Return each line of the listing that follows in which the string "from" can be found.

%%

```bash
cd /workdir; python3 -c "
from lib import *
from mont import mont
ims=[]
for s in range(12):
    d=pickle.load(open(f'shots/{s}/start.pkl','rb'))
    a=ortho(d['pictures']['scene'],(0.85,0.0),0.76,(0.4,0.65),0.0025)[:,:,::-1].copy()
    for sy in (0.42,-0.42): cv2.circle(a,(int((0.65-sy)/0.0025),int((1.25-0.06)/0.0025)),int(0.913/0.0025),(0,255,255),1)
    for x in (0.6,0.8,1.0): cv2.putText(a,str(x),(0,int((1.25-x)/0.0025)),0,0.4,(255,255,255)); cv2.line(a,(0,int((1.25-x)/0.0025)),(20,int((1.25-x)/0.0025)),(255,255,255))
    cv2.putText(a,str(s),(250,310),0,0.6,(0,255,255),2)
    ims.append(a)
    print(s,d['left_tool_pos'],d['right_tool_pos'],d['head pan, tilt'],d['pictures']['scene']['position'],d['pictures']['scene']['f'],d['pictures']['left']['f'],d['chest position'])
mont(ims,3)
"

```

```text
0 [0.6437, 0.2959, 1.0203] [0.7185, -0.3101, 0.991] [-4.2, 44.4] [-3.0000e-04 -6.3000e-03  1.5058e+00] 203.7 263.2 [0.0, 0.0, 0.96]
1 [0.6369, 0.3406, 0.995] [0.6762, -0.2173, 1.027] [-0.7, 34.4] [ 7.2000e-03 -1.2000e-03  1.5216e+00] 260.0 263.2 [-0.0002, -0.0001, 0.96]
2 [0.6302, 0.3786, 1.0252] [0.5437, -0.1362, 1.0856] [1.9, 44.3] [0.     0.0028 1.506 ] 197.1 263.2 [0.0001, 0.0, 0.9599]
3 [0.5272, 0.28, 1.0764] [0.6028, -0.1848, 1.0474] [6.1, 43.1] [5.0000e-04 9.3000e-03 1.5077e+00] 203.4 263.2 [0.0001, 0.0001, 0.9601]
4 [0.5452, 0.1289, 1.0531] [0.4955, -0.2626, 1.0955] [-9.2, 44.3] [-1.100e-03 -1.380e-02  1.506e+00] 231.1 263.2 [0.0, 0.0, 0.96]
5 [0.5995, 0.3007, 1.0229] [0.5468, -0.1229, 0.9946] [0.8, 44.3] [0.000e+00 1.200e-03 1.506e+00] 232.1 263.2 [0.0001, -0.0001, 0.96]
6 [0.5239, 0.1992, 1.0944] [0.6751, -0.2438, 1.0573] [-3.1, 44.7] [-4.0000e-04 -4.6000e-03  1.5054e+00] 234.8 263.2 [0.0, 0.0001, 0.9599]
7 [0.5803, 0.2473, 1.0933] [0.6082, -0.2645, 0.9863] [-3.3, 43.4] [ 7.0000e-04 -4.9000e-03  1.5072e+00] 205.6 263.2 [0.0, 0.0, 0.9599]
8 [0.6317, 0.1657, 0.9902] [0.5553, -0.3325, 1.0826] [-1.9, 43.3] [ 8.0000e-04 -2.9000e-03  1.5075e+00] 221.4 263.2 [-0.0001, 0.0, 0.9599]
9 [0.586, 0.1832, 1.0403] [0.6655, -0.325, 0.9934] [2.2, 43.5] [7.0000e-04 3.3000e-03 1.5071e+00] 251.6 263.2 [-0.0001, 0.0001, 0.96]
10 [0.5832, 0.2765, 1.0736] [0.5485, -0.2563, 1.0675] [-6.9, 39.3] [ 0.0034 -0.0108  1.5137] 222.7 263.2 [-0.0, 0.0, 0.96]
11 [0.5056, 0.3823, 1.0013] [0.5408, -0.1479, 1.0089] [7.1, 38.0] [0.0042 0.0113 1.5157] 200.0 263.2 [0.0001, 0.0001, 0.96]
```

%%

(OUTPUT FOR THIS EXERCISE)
from lib import *
from mont import mont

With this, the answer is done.